I have a time series data array of shape (#timestamp,#features). I would like to extract for each row (timestamp) n_lags (previous rows) and reshape the array such that I have the shape (#samples, #lags+now,#features) for an input to a LSTM layer of Keras.

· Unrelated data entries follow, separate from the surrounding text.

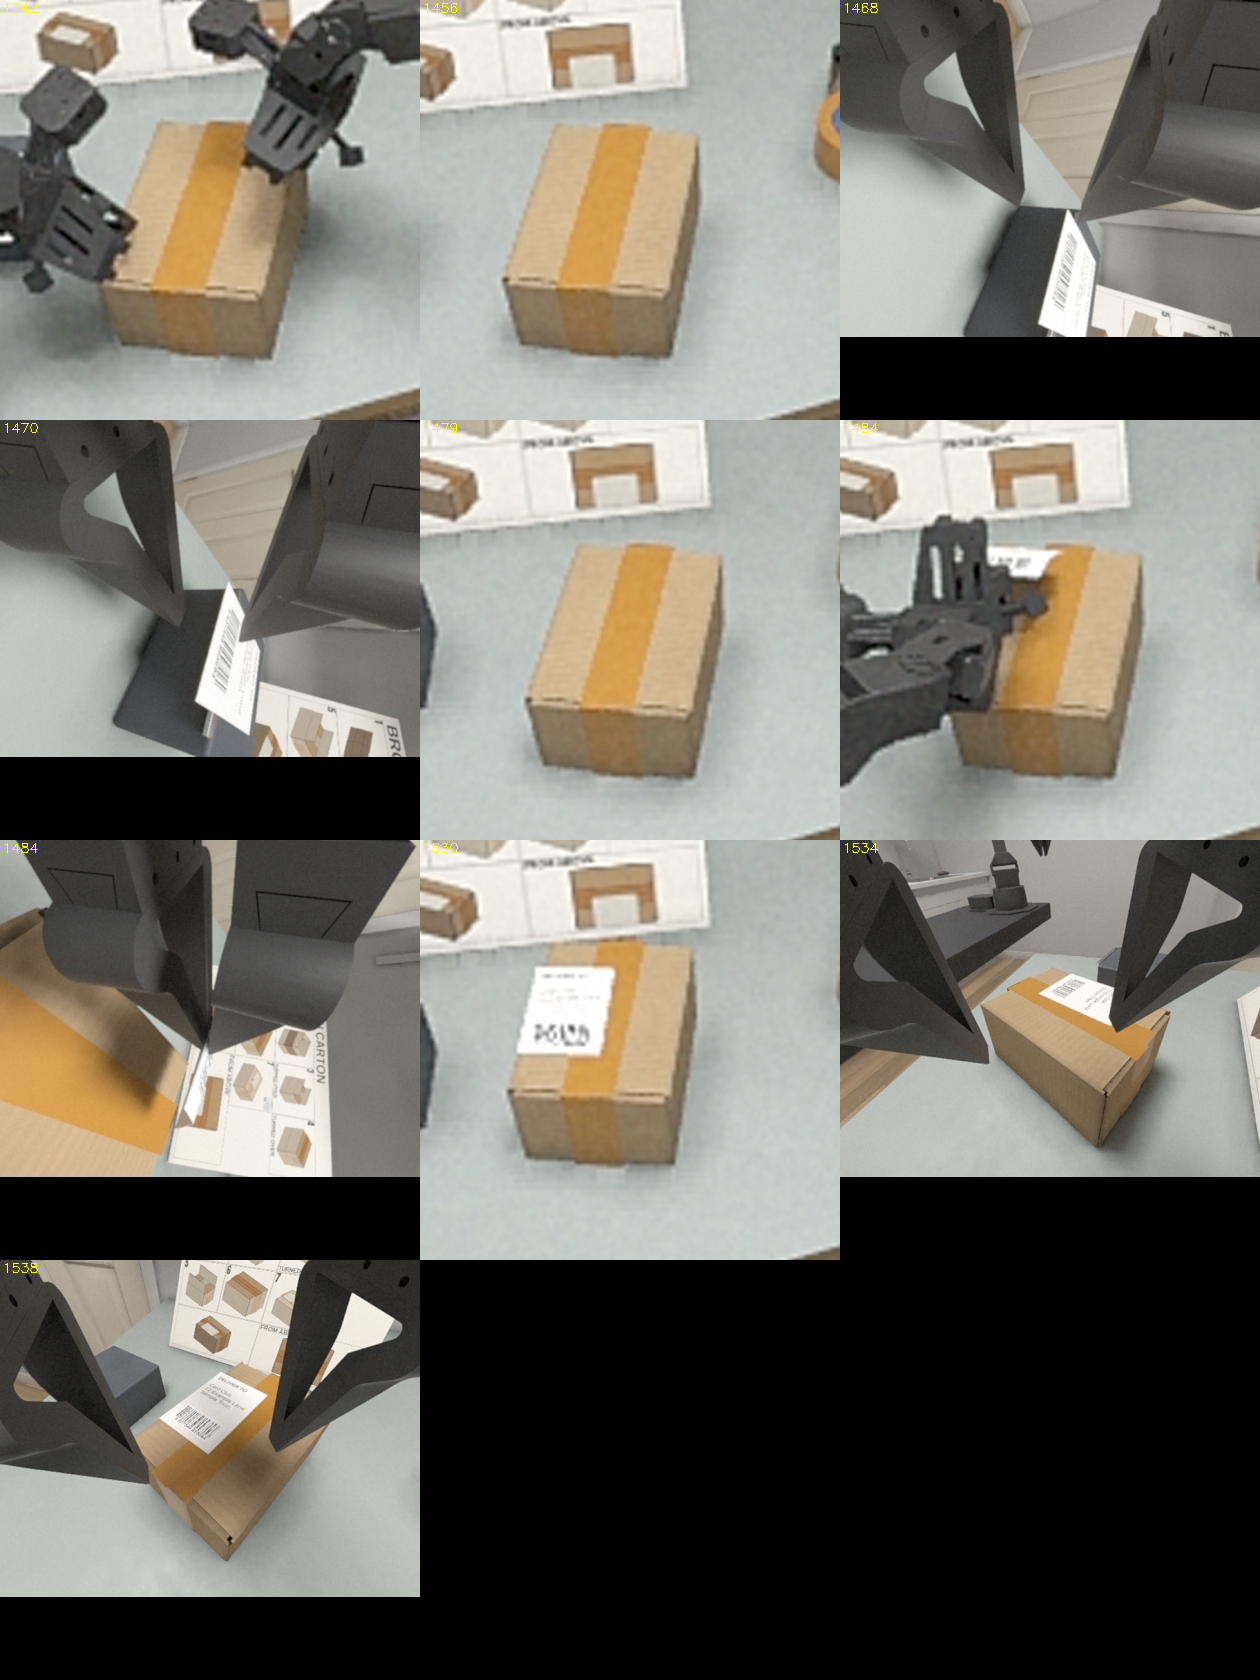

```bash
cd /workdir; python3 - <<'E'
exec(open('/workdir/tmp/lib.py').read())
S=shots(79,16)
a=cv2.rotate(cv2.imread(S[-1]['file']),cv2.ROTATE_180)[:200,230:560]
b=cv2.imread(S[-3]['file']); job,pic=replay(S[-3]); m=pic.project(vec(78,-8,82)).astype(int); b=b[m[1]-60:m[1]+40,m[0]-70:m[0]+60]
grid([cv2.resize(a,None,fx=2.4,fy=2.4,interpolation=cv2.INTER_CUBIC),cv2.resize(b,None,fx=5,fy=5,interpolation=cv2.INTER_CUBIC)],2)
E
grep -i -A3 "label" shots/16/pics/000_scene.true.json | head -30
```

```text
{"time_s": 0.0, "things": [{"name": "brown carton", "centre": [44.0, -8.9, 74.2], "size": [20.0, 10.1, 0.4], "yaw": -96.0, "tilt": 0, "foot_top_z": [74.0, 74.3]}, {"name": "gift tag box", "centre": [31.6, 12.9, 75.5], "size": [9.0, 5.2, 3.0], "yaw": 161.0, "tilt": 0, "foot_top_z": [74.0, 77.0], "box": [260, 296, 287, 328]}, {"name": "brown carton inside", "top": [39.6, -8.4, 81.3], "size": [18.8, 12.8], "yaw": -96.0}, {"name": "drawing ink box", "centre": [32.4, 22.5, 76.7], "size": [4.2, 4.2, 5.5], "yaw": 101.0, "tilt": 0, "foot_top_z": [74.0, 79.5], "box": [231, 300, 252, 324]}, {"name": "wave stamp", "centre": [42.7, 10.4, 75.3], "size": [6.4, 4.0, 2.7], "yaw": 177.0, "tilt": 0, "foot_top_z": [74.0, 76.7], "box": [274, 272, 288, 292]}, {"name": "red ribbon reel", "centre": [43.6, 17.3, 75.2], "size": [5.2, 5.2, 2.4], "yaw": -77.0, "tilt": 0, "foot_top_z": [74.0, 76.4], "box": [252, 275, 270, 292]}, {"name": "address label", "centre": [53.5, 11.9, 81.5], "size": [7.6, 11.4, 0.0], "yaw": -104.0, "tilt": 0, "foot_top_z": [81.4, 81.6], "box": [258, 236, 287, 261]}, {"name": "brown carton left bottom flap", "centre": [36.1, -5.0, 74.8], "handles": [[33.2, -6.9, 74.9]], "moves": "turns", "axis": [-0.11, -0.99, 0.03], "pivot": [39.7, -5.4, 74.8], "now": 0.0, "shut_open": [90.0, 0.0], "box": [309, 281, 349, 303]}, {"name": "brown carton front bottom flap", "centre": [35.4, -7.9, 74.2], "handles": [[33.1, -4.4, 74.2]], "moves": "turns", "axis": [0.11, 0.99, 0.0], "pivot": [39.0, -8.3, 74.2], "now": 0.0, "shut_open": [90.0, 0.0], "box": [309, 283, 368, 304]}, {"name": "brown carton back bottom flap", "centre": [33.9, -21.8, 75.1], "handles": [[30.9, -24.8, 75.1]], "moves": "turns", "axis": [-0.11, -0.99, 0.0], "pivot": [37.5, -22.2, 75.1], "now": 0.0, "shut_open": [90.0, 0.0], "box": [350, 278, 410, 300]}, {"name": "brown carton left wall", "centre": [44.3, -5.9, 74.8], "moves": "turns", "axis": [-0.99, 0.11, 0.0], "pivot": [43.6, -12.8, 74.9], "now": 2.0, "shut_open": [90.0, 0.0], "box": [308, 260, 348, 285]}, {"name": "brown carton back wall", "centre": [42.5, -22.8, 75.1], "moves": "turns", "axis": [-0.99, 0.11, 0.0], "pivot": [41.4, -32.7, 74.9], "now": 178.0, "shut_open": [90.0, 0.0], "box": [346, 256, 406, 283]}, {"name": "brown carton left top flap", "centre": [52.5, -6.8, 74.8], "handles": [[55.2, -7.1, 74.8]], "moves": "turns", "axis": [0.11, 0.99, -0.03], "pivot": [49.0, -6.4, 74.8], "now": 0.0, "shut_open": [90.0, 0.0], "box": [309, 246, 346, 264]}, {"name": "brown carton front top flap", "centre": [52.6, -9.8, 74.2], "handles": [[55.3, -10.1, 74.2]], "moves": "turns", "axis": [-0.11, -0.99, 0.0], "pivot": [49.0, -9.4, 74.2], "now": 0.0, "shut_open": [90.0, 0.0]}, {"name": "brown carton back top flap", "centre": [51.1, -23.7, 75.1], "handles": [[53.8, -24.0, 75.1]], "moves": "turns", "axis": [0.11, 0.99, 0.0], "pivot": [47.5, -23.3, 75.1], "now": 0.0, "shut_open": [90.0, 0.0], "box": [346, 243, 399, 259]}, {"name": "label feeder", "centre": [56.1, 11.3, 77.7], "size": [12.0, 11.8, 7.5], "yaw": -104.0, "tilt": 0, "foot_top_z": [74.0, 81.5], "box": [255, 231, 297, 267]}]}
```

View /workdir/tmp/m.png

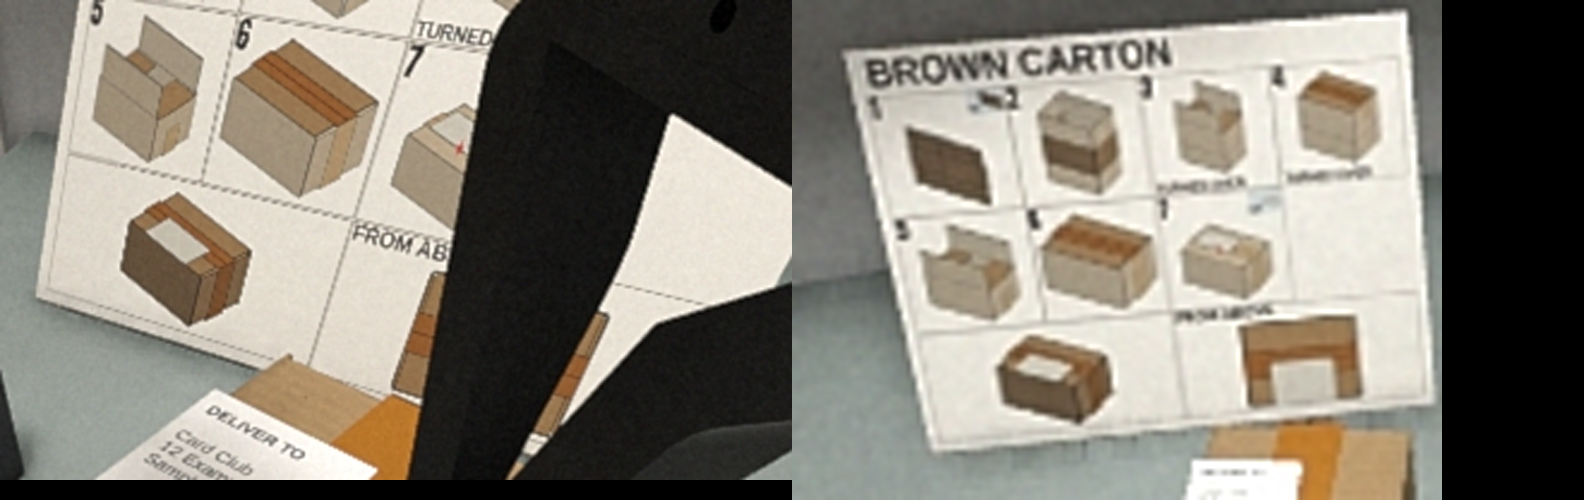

Consider this toy example:

import numpy as np
n_rows = 6
n_feat= 3
n_lag = 2

a = np.array(range(n_rows*n_feat)).reshape(n_rows, n_feat)

>>> a.shape = (6, 3)
>>> a = array([[ 0,  1,  2],
           [ 3,  4,  5],
           [ 6,  7,  8],
           [ 9, 10, 11],
           [12, 13, 14],
           [15, 16, 17]])

With iterating over rows I achieve the expected output:

b = np.empty(shape=(0, (n_lag + 1), n_feat))
for idx, row in enumerate(a):
   temp = np.expand_dims(a[max(0, idx-n_lag):idx+1, :], 0)
   if temp.shape[1:] == b.shape[1:]:
       b = np.append(b, temp, axis=0)


>>> b.shape = (4, 3, 3)
>>> b = array([[[ 0.,  1.,  2.],
            [ 3.,  4.,  5.],
            [ 6.,  7.,  8.]],

           [[ 3.,  4.,  5.],
            [ 6.,  7.,  8.],
            [ 9., 10., 11.]],

           [[ 6.,  7.,  8.],
            [ 9., 10., 11.],
            [12., 13., 14.]],

           [[ 9., 10., 11.],
            [12., 13., 14.],
            [15., 16., 17.]]])

Note: the first n_lags-1 rows do not have enough data and will be discarded in the final output

Question: I would like to know if there is a more elegant / nice way than iterating over the rows.


Solution

  • You can use the new np.lib.stride_tricks.sliding_window_view for this

    n_rows = 6
    n_feat= 3
    n_lag = 2
    
    a = np.array(range(n_rows*n_feat)).reshape(n_rows, n_feat)
    
    b = np.lib.stride_tricks.sliding_window_view(a, window_shape=(n_feat, n_feat))
    b
    

    output:

    array([[[[ 0,  1,  2],
             [ 3,  4,  5],
             [ 6,  7,  8]]],
    
    
           [[[ 3,  4,  5],
             [ 6,  7,  8],
             [ 9, 10, 11]]],
    
    
           [[[ 6,  7,  8],
             [ 9, 10, 11],
             [12, 13, 14]]],
    
    
           [[[ 9, 10, 11],
             [12, 13, 14],
             [15, 16, 17]]]])
    

    b will just change the shape and strides of a, so it will contain the same memory location of a multiple times. In other words, no need to allocate a new array.